Los episodios que estamos viviendo durante estas semanas suponen una verdadera amenaza a la convivencia pacífica entre españoles, al desarrollo económico, a nuestra imagen internacional, a los mercados, a las inversiones, etc.

Han sido varios años de “calentamiento” que al final se ha desbordado. Se ha dicho que Cataluña ha sido locomotora para construir país, empujar la economía y alcanzar cotas de modernidad insospechadas. Ahora, esa locomotora ha perdido el rumbo.

Con una clase política ensimismada, sin Proyecto, sin ideas y que ha generado una situación artificial para crear un Estado Independiente saltándose sus propias leyes, el Estatuto de Autonomía  y la Constitución.  No ha sido obstáculo para seguir adelante, las sentencias del Tribunal Constitucional, las llamadas al sentido común, las negociaciones y la posición de muchos catalanes, entre ellos empresarios pero también intelectuales, artistas, periodistas, políticos y todas las instituciones del ámbito internacional que de una u otra forma han participado.

La pregunta que nos hacemos millones de ciudadanos es, ¿por qué? ¿Por qué se ha llegado a esta situación? ¿Acaso Cataluña no goza de los mejores estándares de vida que puedan darse en Occidente, acaso no tiene un reconocimiento del resto de España, de la Comunidad Internacional, de los turistas, del mundo de la cultura, de la Ciencia, de la Universidad y de la Empresa? ¿Qué hay de trasfondo en toda esta situación? Es muy complejo responder a la misma. Incomprensiones, desafectos, manipulación de unos pocos para aprovecharse, confusión entre ideales y realidades… Una amalgama de aspectos  intangibles que pueden utilizarse en una u otra dirección.

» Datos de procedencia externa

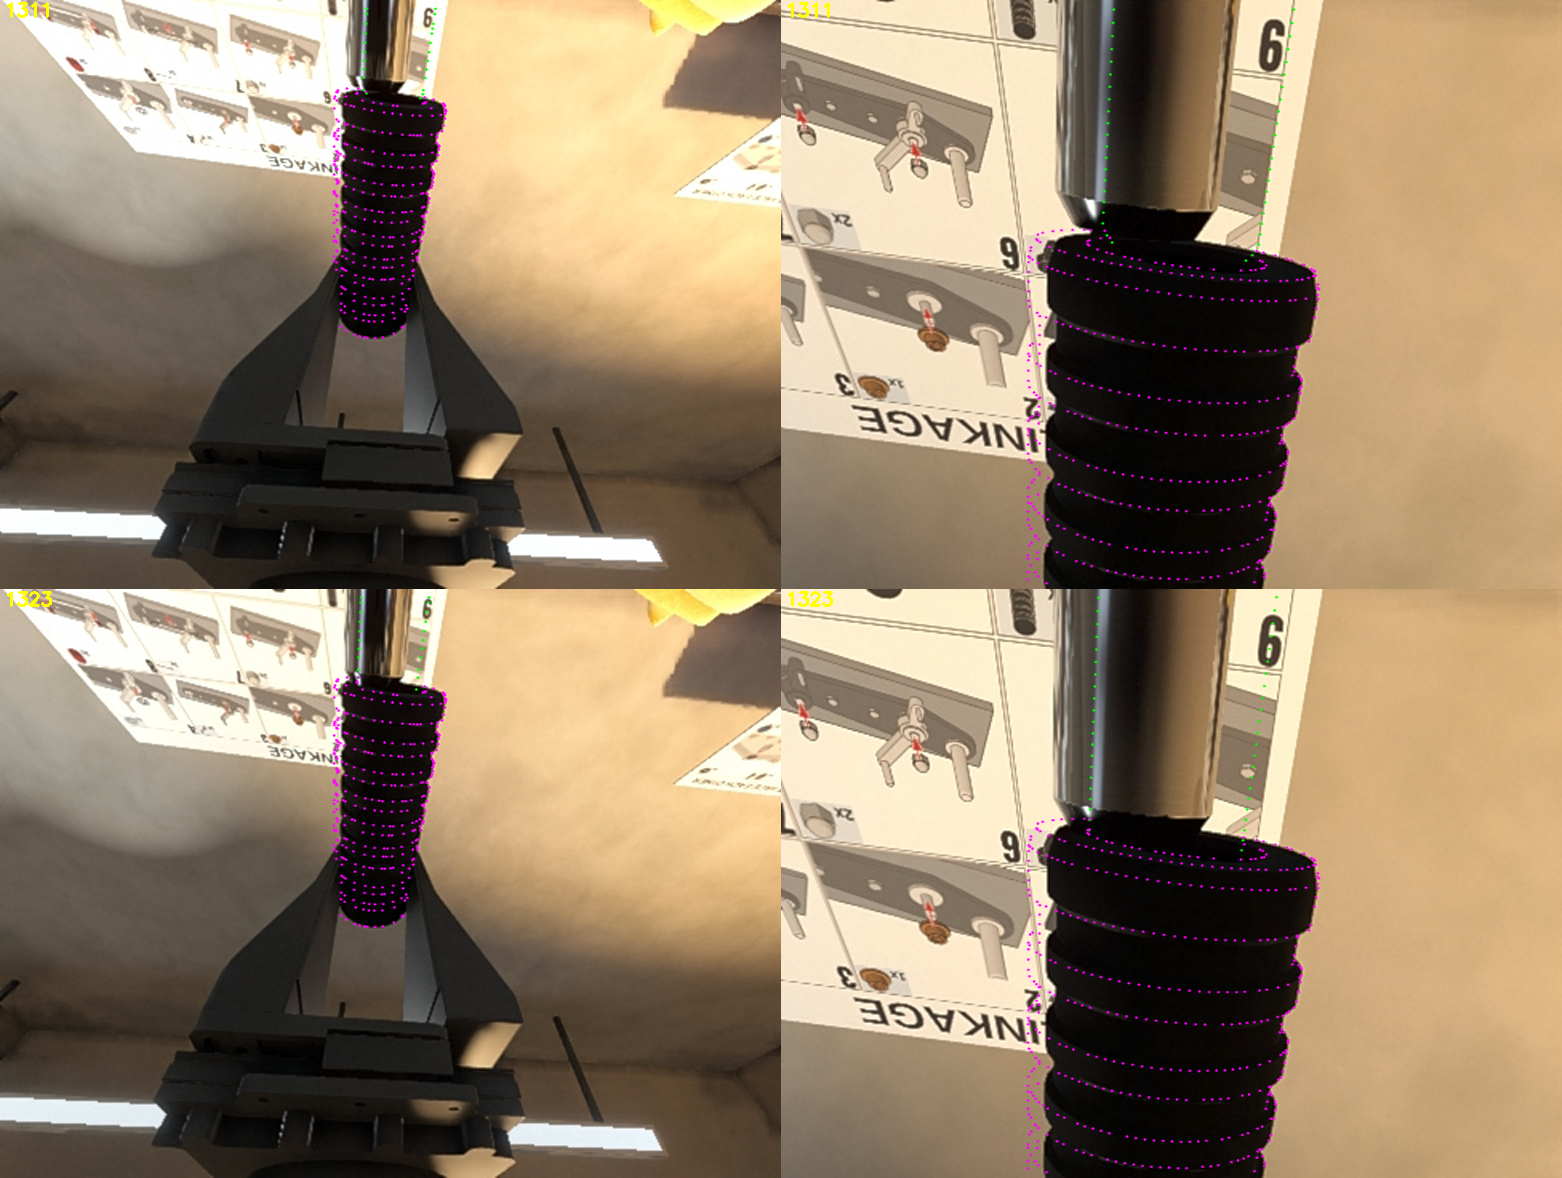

Durante mis veinticinco años de actividad política, he pensado que todos los asuntos son discutibles. Que existen posiciones  aparentemente irreconciliables que pueden llegar a verdaderos acuerdos. Que el dialogo sincero y abierto derriba muchas barricadas. Que la relación entre políticos de Cataluña y el resto de España, no solo es posible sino totalmente necesaria. En estos veinticinco años he tenido oportunidad de participar en muchas mesas de negociación con catalanes. No recuerdo ni una sola vez que no llegáramos a un acuerdo.  Me atrevería a decir que negociación y dialogo era la marca de la casa. En cuanto cerrabas uno este llegaba hasta su fin.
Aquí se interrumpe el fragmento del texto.